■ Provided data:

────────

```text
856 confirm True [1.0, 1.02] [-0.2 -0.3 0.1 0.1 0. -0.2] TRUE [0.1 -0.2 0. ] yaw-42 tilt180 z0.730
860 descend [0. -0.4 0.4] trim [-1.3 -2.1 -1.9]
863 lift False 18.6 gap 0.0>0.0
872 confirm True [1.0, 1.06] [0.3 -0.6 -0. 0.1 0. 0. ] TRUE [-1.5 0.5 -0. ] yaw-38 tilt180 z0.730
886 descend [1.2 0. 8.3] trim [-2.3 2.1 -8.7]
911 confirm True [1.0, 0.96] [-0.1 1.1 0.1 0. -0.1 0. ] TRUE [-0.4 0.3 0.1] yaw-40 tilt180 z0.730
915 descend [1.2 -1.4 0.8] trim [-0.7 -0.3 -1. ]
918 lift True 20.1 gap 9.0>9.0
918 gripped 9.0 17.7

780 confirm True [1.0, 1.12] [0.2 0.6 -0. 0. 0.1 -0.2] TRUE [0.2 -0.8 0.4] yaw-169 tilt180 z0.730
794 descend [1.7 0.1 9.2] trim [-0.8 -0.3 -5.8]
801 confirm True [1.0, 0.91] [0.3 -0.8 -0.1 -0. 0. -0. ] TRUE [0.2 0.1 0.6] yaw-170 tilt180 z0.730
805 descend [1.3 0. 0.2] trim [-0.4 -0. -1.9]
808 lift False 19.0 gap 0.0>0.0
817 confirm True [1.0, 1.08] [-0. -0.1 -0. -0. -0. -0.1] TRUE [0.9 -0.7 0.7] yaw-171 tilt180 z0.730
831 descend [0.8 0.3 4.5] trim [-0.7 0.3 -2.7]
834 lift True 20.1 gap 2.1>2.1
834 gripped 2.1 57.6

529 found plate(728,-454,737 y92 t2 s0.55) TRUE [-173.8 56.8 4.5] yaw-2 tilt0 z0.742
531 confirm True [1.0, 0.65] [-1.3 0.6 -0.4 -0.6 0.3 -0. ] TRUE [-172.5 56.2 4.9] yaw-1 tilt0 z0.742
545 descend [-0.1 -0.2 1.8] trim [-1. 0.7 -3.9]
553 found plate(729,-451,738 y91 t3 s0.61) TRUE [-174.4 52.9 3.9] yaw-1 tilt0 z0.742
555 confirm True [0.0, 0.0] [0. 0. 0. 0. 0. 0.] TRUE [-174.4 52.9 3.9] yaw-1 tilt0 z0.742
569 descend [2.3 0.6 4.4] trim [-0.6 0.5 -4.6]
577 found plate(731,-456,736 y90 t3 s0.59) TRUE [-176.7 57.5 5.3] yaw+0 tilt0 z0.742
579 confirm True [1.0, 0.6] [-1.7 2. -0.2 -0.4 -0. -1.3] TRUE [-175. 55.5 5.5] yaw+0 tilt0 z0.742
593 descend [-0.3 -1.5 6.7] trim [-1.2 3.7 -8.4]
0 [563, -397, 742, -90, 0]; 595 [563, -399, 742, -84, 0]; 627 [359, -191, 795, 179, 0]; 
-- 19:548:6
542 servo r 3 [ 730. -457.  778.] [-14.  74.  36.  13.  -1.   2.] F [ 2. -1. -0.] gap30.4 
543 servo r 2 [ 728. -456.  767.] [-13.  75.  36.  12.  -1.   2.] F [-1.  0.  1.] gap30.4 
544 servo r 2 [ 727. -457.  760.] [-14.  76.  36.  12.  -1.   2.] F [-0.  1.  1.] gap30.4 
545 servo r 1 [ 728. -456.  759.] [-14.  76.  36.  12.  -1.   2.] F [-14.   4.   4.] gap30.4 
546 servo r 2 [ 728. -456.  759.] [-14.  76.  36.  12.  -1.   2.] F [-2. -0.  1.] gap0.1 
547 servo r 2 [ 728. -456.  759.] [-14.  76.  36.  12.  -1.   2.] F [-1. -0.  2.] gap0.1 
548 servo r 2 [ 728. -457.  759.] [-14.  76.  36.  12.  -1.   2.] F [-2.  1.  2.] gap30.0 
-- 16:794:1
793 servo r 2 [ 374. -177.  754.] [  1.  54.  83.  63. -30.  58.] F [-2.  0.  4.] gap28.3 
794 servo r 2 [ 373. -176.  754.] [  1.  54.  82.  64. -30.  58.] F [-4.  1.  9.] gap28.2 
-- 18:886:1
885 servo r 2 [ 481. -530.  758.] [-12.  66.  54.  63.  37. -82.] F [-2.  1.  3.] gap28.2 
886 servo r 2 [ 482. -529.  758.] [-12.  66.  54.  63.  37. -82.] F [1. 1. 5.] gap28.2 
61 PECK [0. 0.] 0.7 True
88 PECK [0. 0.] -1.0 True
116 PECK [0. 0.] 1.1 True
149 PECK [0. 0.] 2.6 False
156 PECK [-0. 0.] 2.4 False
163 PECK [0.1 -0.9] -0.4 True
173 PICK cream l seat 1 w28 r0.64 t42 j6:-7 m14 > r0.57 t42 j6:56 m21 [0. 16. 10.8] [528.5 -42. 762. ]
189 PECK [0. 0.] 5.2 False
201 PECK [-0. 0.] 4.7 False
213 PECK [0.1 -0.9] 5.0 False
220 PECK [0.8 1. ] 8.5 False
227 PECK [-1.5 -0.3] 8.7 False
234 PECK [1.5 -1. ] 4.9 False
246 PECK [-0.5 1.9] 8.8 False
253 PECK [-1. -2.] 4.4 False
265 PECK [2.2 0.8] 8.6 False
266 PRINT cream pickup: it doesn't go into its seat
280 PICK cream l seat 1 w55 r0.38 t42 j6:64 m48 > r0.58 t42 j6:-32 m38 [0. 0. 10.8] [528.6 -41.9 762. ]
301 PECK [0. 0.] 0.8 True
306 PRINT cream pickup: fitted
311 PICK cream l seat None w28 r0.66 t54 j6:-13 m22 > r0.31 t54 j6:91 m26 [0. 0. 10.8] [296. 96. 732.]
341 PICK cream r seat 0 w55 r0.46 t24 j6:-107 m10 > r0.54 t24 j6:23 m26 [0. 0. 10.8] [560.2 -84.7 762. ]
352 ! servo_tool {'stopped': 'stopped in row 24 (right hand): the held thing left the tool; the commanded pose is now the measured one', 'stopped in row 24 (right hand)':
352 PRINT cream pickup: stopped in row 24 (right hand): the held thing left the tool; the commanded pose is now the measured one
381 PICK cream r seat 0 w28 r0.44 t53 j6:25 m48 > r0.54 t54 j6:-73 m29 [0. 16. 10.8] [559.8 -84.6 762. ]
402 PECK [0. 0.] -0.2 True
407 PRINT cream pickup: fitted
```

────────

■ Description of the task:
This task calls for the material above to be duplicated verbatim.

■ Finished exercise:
```text
856 confirm True [1.0, 1.02] [-0.2 -0.3 0.1 0.1 0. -0.2] TRUE [0.1 -0.2 0. ] yaw-42 tilt180 z0.730
860 descend [0. -0.4 0.4] trim [-1.3 -2.1 -1.9]
863 lift False 18.6 gap 0.0>0.0
872 confirm True [1.0, 1.06] [0.3 -0.6 -0. 0.1 0. 0. ] TRUE [-1.5 0.5 -0. ] yaw-38 tilt180 z0.730
886 descend [1.2 0. 8.3] trim [-2.3 2.1 -8.7]
911 confirm True [1.0, 0.96] [-0.1 1.1 0.1 0. -0.1 0. ] TRUE [-0.4 0.3 0.1] yaw-40 tilt180 z0.730
915 descend [1.2 -1.4 0.8] trim [-0.7 -0.3 -1. ]
918 lift True 20.1 gap 9.0>9.0
918 gripped 9.0 17.7

780 confirm True [1.0, 1.12] [0.2 0.6 -0. 0. 0.1 -0.2] TRUE [0.2 -0.8 0.4] yaw-169 tilt180 z0.730
794 descend [1.7 0.1 9.2] trim [-0.8 -0.3 -5.8]
801 confirm True [1.0, 0.91] [0.3 -0.8 -0.1 -0. 0. -0. ] TRUE [0.2 0.1 0.6] yaw-170 tilt180 z0.730
805 descend [1.3 0. 0.2] trim [-0.4 -0. -1.9]
808 lift False 19.0 gap 0.0>0.0
817 confirm True [1.0, 1.08] [-0. -0.1 -0. -0. -0. -0.1] TRUE [0.9 -0.7 0.7] yaw-171 tilt180 z0.730
831 descend [0.8 0.3 4.5] trim [-0.7 0.3 -2.7]
834 lift True 20.1 gap 2.1>2.1
834 gripped 2.1 57.6

529 found plate(728,-454,737 y92 t2 s0.55) TRUE [-173.8 56.8 4.5] yaw-2 tilt0 z0.742
531 confirm True [1.0, 0.65] [-1.3 0.6 -0.4 -0.6 0.3 -0. ] TRUE [-172.5 56.2 4.9] yaw-1 tilt0 z0.742
545 descend [-0.1 -0.2 1.8] trim [-1. 0.7 -3.9]
553 found plate(729,-451,738 y91 t3 s0.61) TRUE [-174.4 52.9 3.9] yaw-1 tilt0 z0.742
555 confirm True [0.0, 0.0] [0. 0. 0. 0. 0. 0.] TRUE [-174.4 52.9 3.9] yaw-1 tilt0 z0.742
569 descend [2.3 0.6 4.4] trim [-0.6 0.5 -4.6]
577 found plate(731,-456,736 y90 t3 s0.59) TRUE [-176.7 57.5 5.3] yaw+0 tilt0 z0.742
579 confirm True [1.0, 0.6] [-1.7 2. -0.2 -0.4 -0. -1.3] TRUE [-175. 55.5 5.5] yaw+0 tilt0 z0.742
593 descend [-0.3 -1.5 6.7] trim [-1.2 3.7 -8.4]
0 [563, -397, 742, -90, 0]; 595 [563, -399, 742, -84, 0]; 627 [359, -191, 795, 179, 0]; 
-- 19:548:6
542 servo r 3 [ 730. -457.  778.] [-14.  74.  36.  13.  -1.   2.] F [ 2. -1. -0.] gap30.4 
543 servo r 2 [ 728. -456.  767.] [-13.  75.  36.  12.  -1.   2.] F [-1.  0.  1.] gap30.4 
544 servo r 2 [ 727. -457.  760.] [-14.  76.  36.  12.  -1.   2.] F [-0.  1.  1.] gap30.4 
545 servo r 1 [ 728. -456.  759.] [-14.  76.  36.  12.  -1.   2.] F [-14.   4.   4.] gap30.4 
546 servo r 2 [ 728. -456.  759.] [-14.  76.  36.  12.  -1.   2.] F [-2. -0.  1.] gap0.1 
547 servo r 2 [ 728. -456.  759.] [-14.  76.  36.  12.  -1.   2.] F [-1. -0.  2.] gap0.1 
548 servo r 2 [ 728. -457.  759.] [-14.  76.  36.  12.  -1.   2.] F [-2.  1.  2.] gap30.0 
-- 16:794:1
793 servo r 2 [ 374. -177.  754.] [  1.  54.  83.  63. -30.  58.] F [-2.  0.  4.] gap28.3 
794 servo r 2 [ 373. -176.  754.] [  1.  54.  82.  64. -30.  58.] F [-4.  1.  9.] gap28.2 
-- 18:886:1
885 servo r 2 [ 481. -530.  758.] [-12.  66.  54.  63.  37. -82.] F [-2.  1.  3.] gap28.2 
886 servo r 2 [ 482. -529.  758.] [-12.  66.  54.  63.  37. -82.] F [1. 1. 5.] gap28.2 
61 PECK [0. 0.] 0.7 True
88 PECK [0. 0.] -1.0 True
116 PECK [0. 0.] 1.1 True
149 PECK [0. 0.] 2.6 False
156 PECK [-0. 0.] 2.4 False
163 PECK [0.1 -0.9] -0.4 True
173 PICK cream l seat 1 w28 r0.64 t42 j6:-7 m14 > r0.57 t42 j6:56 m21 [0. 16. 10.8] [528.5 -42. 762. ]
189 PECK [0. 0.] 5.2 False
201 PECK [-0. 0.] 4.7 False
213 PECK [0.1 -0.9] 5.0 False
220 PECK [0.8 1. ] 8.5 False
227 PECK [-1.5 -0.3] 8.7 False
234 PECK [1.5 -1. ] 4.9 False
246 PECK [-0.5 1.9] 8.8 False
253 PECK [-1. -2.] 4.4 False
265 PECK [2.2 0.8] 8.6 False
266 PRINT cream pickup: it doesn't go into its seat
280 PICK cream l seat 1 w55 r0.38 t42 j6:64 m48 > r0.58 t42 j6:-32 m38 [0. 0. 10.8] [528.6 -41.9 762. ]
301 PECK [0. 0.] 0.8 True
306 PRINT cream pickup: fitted
311 PICK cream l seat None w28 r0.66 t54 j6:-13 m22 > r0.31 t54 j6:91 m26 [0. 0. 10.8] [296. 96. 732.]
341 PICK cream r seat 0 w55 r0.46 t24 j6:-107 m10 > r0.54 t24 j6:23 m26 [0. 0. 10.8] [560.2 -84.7 762. ]
352 ! servo_tool {'stopped': 'stopped in row 24 (right hand): the held thing left the tool; the commanded pose is now the measured one', 'stopped in row 24 (right hand)':
352 PRINT cream pickup: stopped in row 24 (right hand): the held thing left the tool; the commanded pose is now the measured one
381 PICK cream r seat 0 w28 r0.44 t53 j6:25 m48 > r0.54 t54 j6:-73 m29 [0. 16. 10.8] [559.8 -84.6 762. ]
402 PECK [0. 0.] -0.2 True
407 PRINT cream pickup: fitted
```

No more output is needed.